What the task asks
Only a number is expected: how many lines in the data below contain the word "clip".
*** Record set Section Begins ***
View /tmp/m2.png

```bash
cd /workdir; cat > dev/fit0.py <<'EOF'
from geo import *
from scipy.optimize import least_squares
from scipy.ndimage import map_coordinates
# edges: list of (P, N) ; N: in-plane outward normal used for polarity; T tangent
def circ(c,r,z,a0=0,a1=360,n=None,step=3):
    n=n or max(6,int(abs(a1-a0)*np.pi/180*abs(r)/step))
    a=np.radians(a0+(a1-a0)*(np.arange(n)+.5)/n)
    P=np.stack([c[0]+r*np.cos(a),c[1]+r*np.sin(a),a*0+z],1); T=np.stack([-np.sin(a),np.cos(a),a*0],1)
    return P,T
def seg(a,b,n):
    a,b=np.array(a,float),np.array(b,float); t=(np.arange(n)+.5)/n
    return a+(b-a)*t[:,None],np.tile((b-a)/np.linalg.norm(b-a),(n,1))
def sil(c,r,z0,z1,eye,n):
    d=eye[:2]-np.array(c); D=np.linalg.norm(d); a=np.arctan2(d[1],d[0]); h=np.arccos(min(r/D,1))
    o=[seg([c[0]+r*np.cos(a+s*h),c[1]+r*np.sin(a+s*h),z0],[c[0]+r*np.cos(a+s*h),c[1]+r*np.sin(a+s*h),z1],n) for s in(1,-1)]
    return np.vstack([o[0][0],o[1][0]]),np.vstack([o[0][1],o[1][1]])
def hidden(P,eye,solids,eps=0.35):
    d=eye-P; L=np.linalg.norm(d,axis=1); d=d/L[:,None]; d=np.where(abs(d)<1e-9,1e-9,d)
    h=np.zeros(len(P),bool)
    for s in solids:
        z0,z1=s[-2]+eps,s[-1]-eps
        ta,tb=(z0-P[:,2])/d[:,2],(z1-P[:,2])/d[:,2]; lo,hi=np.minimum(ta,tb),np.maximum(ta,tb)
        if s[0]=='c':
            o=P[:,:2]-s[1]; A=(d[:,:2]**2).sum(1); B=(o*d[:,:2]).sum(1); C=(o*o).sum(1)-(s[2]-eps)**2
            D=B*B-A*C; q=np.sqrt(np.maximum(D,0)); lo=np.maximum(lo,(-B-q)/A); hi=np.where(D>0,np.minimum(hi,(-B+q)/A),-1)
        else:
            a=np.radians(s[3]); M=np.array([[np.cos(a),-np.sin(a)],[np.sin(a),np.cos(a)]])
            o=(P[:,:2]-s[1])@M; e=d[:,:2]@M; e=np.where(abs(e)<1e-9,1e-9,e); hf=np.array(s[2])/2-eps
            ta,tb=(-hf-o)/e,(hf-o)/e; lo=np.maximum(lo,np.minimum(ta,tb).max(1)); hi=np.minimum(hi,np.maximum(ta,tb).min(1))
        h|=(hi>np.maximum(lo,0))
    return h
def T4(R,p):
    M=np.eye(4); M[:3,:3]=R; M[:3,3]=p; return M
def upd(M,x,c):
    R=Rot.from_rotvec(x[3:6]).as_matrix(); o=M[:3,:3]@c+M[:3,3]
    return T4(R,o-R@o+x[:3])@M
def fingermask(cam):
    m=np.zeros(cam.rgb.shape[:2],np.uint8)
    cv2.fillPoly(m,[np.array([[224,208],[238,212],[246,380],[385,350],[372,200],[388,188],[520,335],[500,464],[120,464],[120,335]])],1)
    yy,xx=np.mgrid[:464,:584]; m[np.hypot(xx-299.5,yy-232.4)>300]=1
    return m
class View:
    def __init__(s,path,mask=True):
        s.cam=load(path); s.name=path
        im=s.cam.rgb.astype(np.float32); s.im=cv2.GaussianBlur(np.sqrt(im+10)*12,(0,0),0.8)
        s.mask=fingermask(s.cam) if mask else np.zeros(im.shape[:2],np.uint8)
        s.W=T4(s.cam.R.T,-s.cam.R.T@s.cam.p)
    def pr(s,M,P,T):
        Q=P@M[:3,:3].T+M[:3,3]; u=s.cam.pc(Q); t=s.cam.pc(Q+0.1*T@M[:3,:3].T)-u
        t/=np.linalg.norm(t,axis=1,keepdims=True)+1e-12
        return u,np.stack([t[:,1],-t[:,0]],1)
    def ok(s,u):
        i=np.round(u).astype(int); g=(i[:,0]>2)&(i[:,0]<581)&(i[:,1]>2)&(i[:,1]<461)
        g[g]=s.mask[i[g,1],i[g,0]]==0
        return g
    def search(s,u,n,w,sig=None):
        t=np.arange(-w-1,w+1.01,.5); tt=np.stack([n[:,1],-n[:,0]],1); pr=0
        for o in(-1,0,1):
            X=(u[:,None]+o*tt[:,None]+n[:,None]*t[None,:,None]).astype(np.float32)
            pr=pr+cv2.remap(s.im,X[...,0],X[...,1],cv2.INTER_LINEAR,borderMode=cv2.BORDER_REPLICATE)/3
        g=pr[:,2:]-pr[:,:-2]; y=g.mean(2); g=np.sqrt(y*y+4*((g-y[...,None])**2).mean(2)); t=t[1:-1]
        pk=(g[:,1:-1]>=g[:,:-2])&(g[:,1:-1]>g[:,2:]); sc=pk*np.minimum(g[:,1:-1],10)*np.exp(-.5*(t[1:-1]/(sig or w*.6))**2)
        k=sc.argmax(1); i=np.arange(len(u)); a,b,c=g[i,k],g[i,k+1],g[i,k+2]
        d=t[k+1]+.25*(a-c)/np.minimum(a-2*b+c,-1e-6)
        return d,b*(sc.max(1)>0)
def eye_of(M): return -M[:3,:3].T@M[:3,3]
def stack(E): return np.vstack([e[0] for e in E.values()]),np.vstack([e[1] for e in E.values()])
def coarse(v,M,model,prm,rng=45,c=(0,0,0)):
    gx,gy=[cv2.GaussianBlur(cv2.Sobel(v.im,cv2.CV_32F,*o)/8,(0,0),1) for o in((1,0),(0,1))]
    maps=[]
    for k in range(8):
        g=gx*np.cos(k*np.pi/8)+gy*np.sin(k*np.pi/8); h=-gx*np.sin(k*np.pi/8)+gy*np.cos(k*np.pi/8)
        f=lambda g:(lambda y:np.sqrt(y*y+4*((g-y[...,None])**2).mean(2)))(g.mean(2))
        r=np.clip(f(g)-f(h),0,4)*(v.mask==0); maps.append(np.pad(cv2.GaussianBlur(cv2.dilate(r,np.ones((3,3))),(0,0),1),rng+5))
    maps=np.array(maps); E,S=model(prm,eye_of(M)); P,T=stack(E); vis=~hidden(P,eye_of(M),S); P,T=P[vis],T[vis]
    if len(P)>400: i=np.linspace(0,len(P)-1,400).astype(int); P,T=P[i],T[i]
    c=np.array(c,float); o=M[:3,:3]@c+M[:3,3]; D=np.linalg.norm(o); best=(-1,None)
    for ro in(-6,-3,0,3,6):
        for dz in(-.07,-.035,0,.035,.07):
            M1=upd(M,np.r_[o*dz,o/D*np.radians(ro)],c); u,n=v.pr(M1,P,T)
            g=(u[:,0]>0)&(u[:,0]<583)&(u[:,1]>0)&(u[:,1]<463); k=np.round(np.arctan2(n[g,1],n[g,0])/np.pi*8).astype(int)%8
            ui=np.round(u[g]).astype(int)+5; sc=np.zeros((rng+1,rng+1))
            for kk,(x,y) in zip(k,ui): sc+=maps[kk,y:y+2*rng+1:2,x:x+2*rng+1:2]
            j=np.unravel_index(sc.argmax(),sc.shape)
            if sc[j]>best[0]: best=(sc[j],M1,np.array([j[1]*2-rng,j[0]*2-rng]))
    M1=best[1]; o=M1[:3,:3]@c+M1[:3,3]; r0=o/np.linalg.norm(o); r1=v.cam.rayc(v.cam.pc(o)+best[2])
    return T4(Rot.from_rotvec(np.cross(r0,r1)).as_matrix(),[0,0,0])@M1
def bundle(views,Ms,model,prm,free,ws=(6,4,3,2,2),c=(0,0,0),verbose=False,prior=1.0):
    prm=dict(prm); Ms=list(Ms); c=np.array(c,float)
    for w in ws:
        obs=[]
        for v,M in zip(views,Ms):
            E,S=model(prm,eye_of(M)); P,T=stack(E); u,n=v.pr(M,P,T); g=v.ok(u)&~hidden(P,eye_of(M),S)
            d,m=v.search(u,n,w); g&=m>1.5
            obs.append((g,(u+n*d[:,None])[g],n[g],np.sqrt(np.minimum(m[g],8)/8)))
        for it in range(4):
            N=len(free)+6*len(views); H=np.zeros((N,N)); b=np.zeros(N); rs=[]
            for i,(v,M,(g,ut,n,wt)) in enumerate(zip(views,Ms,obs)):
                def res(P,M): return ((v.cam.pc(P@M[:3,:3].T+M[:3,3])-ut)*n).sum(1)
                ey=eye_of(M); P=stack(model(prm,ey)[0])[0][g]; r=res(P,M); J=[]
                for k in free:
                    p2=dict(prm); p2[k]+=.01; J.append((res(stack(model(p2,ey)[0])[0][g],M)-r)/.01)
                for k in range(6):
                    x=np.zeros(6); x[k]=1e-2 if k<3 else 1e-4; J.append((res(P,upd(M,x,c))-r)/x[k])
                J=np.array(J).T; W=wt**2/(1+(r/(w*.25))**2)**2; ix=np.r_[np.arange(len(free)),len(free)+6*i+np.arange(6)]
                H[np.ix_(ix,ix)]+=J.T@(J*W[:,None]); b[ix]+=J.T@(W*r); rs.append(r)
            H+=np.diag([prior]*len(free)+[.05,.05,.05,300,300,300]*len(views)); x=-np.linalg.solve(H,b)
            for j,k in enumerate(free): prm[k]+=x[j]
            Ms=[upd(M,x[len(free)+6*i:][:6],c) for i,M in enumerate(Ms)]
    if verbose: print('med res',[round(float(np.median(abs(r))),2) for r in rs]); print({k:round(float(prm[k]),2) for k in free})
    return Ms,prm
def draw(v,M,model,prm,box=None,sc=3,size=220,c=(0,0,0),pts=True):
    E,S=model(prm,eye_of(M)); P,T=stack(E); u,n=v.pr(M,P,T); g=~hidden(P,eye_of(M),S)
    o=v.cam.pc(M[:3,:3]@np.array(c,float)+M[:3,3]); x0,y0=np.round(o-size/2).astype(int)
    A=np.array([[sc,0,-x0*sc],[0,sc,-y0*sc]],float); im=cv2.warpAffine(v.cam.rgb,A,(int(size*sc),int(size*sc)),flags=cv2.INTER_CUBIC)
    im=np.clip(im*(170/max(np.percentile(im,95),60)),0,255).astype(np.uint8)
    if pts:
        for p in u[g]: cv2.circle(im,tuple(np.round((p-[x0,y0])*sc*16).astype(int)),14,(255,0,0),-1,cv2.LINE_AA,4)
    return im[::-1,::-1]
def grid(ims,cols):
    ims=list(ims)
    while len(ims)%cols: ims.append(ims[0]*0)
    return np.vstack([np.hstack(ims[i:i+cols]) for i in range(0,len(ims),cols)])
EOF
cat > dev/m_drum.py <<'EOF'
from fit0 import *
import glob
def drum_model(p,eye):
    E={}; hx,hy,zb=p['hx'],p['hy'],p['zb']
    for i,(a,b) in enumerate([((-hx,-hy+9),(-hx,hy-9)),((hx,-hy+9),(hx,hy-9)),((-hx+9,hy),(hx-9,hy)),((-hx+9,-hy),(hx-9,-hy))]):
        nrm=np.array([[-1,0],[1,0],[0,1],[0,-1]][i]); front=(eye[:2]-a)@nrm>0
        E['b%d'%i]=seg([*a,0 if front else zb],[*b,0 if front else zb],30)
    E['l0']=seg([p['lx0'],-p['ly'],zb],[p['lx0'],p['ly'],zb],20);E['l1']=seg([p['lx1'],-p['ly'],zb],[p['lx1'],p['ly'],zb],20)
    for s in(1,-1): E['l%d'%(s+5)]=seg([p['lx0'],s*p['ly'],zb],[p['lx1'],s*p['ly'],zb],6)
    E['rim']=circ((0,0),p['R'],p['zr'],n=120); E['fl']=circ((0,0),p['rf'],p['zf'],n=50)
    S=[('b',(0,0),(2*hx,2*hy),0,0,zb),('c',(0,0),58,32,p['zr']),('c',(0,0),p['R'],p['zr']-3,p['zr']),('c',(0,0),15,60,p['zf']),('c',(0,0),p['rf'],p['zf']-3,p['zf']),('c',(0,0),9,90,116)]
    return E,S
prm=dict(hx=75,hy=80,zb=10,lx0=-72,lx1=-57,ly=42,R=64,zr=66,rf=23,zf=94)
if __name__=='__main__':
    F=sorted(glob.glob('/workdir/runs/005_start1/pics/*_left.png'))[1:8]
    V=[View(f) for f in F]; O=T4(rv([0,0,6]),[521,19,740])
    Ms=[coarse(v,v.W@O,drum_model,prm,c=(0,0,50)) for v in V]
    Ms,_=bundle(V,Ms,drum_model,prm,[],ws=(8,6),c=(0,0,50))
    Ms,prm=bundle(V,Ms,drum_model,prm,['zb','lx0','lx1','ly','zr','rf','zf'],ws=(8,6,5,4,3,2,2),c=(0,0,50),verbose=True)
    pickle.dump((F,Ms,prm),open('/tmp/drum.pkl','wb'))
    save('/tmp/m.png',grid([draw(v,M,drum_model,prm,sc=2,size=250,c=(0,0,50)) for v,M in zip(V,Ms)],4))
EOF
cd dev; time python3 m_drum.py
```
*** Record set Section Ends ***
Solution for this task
2